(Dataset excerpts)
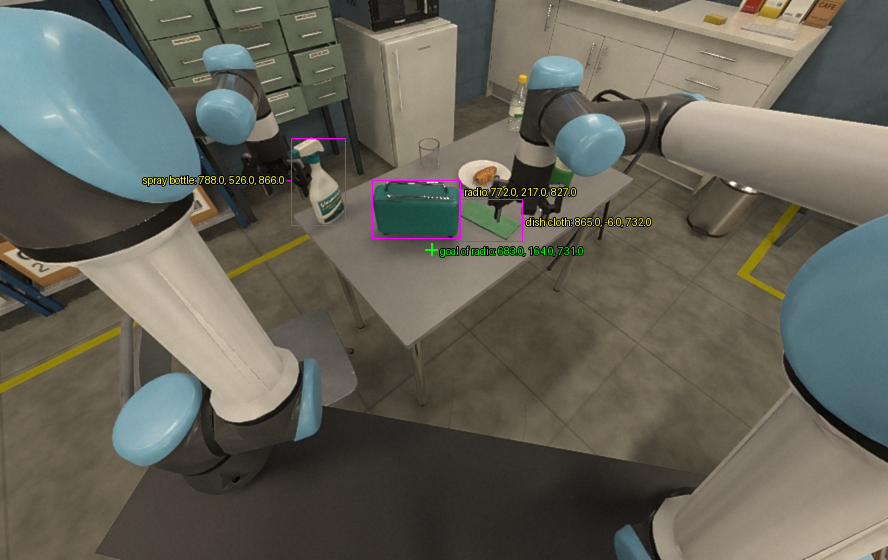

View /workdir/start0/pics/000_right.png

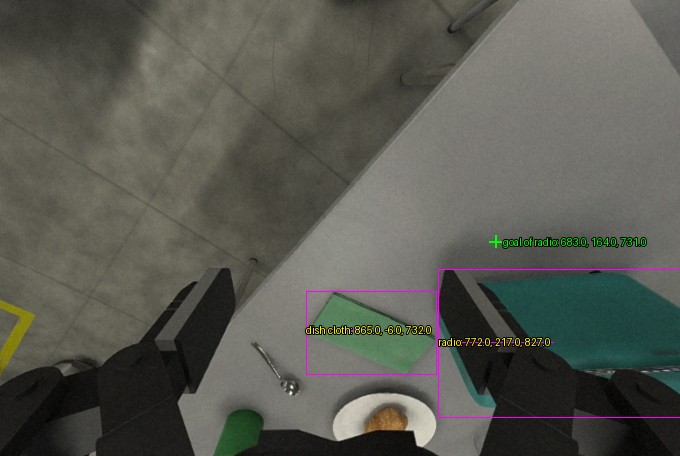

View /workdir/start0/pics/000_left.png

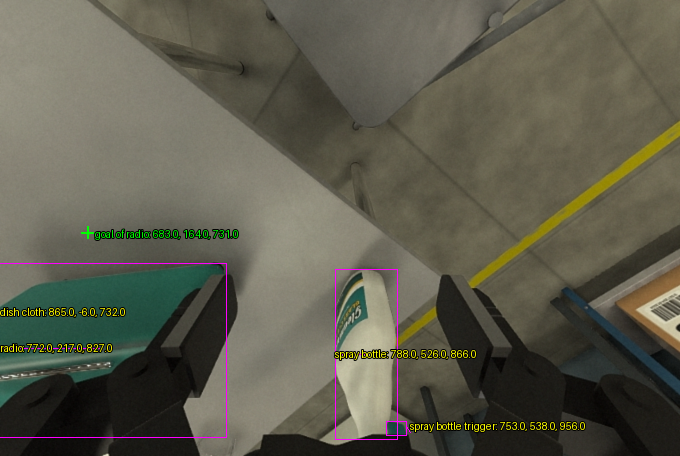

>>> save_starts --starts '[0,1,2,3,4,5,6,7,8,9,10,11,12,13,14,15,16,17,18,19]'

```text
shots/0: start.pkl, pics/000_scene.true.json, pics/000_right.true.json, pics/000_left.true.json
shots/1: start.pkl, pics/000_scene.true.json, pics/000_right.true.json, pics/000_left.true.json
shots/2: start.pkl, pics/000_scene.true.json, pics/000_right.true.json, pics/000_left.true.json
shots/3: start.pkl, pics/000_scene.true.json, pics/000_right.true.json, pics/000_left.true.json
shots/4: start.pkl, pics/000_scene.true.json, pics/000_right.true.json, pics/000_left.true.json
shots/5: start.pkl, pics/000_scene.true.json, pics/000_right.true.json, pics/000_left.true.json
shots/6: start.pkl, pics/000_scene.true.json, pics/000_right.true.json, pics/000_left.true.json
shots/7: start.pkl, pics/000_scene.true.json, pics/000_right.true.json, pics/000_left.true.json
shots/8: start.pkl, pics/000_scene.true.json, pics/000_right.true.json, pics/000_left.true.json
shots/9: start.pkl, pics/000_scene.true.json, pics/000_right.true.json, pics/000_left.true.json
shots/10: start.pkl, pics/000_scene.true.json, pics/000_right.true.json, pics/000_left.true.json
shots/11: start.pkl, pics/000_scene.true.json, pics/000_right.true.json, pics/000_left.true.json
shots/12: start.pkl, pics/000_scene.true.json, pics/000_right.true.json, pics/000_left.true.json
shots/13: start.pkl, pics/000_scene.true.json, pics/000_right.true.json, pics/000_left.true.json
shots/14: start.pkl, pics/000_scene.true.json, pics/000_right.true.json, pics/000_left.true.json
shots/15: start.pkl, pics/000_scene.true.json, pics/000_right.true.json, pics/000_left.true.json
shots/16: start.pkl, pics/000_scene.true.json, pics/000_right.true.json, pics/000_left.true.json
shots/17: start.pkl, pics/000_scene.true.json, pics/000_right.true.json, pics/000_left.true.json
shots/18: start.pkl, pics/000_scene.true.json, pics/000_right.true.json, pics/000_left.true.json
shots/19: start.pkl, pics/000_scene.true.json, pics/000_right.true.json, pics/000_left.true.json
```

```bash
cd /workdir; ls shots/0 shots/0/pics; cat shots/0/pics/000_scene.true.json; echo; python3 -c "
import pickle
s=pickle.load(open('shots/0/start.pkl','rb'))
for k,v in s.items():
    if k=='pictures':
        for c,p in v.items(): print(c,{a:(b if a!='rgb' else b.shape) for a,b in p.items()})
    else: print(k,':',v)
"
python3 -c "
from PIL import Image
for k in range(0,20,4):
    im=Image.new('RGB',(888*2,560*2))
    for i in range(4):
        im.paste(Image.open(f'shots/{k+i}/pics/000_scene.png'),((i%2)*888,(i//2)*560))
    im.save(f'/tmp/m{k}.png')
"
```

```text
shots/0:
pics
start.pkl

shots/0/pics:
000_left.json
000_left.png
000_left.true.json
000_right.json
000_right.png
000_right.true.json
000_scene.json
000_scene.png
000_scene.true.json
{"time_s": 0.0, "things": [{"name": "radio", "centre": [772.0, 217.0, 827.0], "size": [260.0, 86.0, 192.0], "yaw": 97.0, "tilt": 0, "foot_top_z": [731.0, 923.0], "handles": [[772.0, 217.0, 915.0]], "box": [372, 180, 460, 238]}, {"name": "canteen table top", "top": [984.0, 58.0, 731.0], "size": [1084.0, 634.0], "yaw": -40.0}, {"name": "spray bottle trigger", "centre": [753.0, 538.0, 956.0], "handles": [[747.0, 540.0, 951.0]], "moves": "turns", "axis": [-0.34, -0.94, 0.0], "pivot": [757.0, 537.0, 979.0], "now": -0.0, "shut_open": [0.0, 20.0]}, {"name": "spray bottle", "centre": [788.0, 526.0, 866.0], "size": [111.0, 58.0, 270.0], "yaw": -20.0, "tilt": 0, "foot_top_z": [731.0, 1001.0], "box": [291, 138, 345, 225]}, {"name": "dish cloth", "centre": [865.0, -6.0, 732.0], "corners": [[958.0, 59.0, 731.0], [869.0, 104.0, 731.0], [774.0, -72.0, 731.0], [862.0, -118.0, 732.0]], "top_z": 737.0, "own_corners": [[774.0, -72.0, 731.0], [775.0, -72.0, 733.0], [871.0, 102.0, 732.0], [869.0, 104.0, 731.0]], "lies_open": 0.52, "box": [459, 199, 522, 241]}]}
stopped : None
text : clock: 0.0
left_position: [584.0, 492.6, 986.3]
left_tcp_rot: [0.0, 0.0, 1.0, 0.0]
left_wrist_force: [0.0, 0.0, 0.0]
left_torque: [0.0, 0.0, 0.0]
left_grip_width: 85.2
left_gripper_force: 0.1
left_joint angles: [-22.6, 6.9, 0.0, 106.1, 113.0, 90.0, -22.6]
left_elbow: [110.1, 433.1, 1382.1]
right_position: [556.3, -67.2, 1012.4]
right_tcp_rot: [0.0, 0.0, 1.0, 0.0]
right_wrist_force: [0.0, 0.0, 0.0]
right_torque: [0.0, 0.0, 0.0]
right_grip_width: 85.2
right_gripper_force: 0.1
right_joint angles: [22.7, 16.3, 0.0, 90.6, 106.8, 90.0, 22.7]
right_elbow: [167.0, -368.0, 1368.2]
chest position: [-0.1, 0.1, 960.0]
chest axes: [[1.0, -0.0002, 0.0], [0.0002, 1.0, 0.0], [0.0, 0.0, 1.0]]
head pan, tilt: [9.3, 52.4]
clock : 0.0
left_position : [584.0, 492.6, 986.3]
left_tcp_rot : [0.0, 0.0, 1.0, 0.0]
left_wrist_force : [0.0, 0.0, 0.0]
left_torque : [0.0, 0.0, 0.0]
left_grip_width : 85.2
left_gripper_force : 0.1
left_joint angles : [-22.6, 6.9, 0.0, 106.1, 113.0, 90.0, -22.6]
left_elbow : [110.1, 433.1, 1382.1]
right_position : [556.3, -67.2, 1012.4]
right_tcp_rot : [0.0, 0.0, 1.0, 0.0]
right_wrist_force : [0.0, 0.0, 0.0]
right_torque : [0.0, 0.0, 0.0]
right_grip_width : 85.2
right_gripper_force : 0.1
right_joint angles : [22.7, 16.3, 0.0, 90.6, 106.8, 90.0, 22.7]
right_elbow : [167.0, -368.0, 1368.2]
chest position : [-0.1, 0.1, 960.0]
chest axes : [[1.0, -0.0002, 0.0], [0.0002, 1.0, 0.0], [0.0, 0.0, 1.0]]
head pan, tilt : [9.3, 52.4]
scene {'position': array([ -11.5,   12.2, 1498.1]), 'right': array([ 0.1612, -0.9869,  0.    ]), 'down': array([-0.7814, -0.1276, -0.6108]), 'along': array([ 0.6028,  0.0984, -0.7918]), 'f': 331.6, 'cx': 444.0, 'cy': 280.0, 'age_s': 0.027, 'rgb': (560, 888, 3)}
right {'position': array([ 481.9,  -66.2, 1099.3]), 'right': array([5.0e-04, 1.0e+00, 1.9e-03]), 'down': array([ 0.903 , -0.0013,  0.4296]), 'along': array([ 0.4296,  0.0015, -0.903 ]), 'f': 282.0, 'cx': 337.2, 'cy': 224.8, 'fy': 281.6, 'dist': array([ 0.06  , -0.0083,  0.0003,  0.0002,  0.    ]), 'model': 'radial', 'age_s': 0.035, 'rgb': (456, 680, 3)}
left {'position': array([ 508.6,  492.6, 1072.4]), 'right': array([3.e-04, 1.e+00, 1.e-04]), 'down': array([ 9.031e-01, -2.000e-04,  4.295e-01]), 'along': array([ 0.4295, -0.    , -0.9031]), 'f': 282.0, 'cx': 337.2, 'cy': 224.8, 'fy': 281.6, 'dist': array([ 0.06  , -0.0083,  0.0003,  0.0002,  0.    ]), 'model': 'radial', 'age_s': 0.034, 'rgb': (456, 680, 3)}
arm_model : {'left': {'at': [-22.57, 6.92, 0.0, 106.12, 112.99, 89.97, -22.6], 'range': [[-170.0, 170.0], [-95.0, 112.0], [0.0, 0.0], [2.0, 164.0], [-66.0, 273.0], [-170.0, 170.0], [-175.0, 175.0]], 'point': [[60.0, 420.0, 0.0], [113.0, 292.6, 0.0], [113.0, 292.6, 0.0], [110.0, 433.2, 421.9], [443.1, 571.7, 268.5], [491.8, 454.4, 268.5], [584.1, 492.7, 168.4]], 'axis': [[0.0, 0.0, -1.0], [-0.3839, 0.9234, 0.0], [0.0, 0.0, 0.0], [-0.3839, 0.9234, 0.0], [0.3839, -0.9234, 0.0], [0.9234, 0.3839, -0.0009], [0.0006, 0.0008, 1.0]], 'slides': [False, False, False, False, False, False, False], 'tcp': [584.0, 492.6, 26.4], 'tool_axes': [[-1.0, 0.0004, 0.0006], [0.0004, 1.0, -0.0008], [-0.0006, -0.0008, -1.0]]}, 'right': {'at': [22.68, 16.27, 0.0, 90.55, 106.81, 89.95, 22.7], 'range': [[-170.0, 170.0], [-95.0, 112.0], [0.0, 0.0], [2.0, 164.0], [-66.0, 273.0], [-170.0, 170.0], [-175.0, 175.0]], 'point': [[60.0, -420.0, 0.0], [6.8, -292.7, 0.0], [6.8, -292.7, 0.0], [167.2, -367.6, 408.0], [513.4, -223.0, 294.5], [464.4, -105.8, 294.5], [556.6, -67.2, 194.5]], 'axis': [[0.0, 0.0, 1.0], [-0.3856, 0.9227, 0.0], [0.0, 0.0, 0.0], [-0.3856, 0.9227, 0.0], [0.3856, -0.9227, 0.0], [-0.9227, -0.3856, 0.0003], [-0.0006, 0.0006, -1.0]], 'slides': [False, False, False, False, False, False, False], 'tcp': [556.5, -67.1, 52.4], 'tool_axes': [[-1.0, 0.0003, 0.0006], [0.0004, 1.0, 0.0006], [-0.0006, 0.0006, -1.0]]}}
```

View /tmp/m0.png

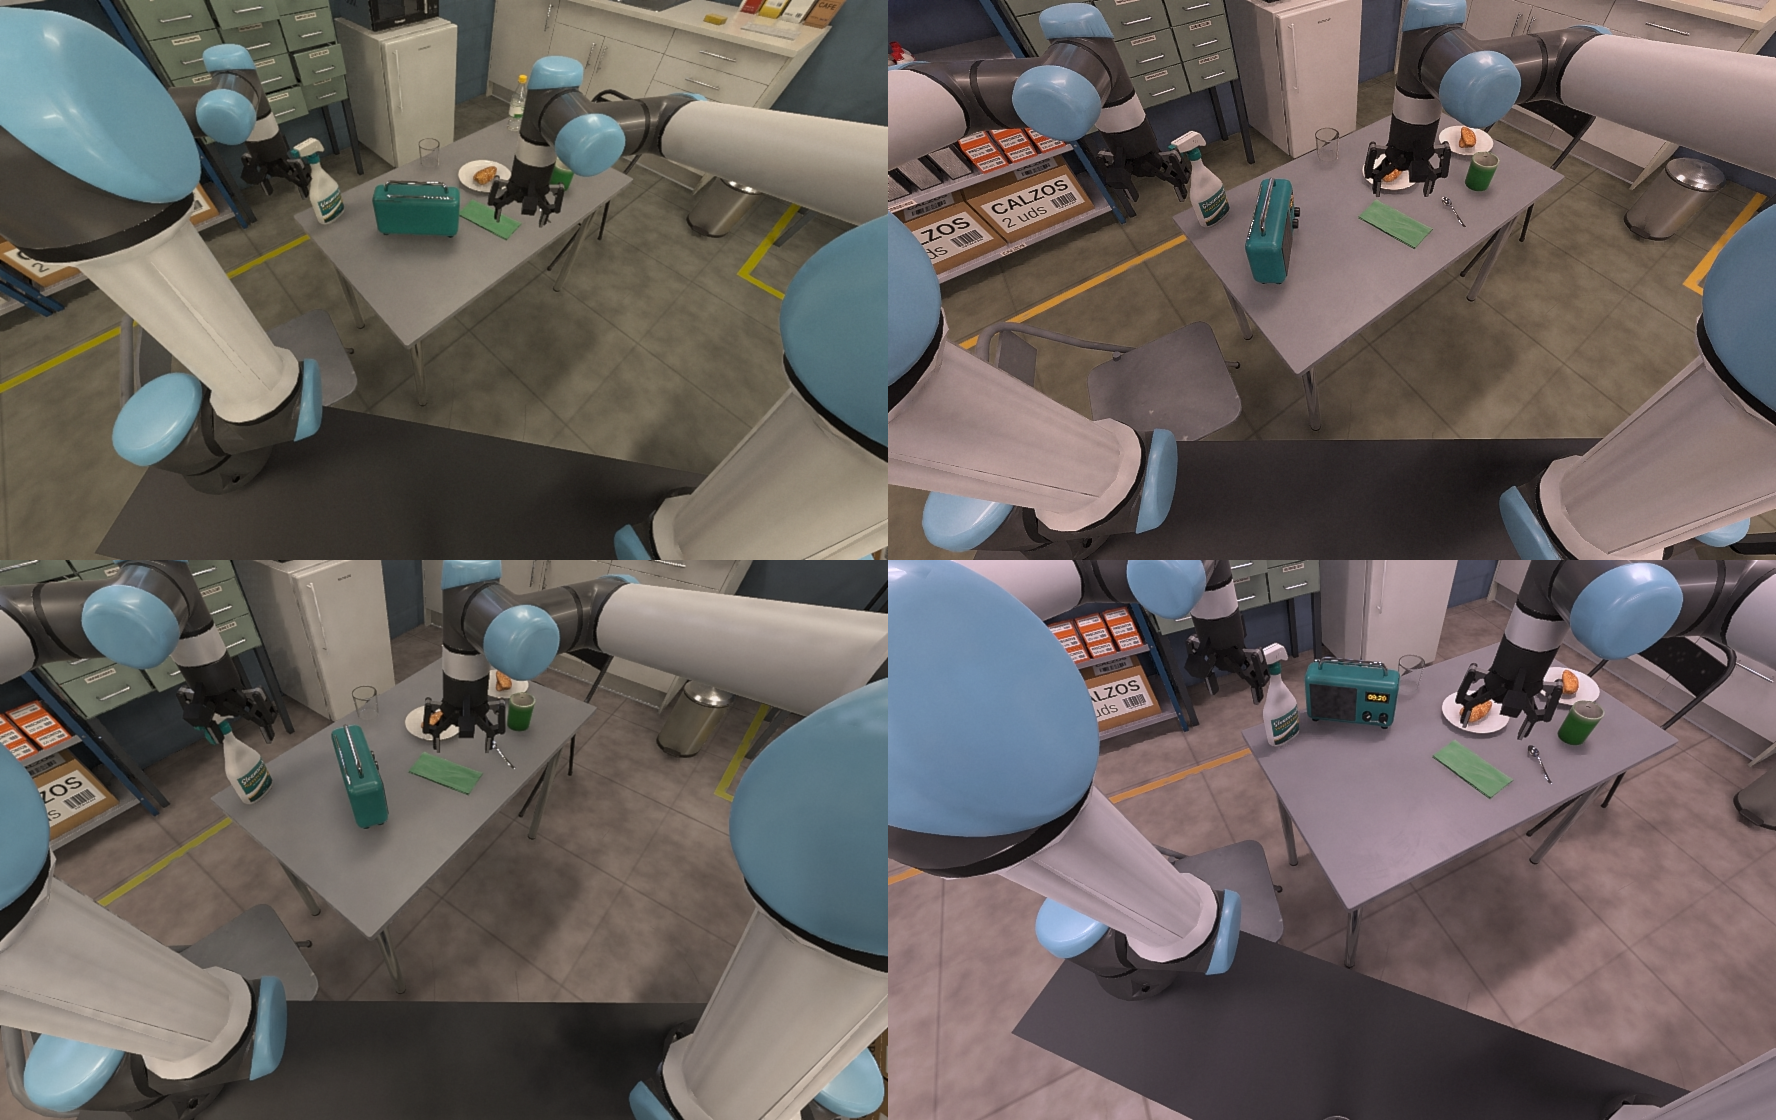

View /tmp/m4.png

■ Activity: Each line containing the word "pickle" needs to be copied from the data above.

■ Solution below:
import pickle
s=pickle.load(open('shots/0/start.pkl','rb'))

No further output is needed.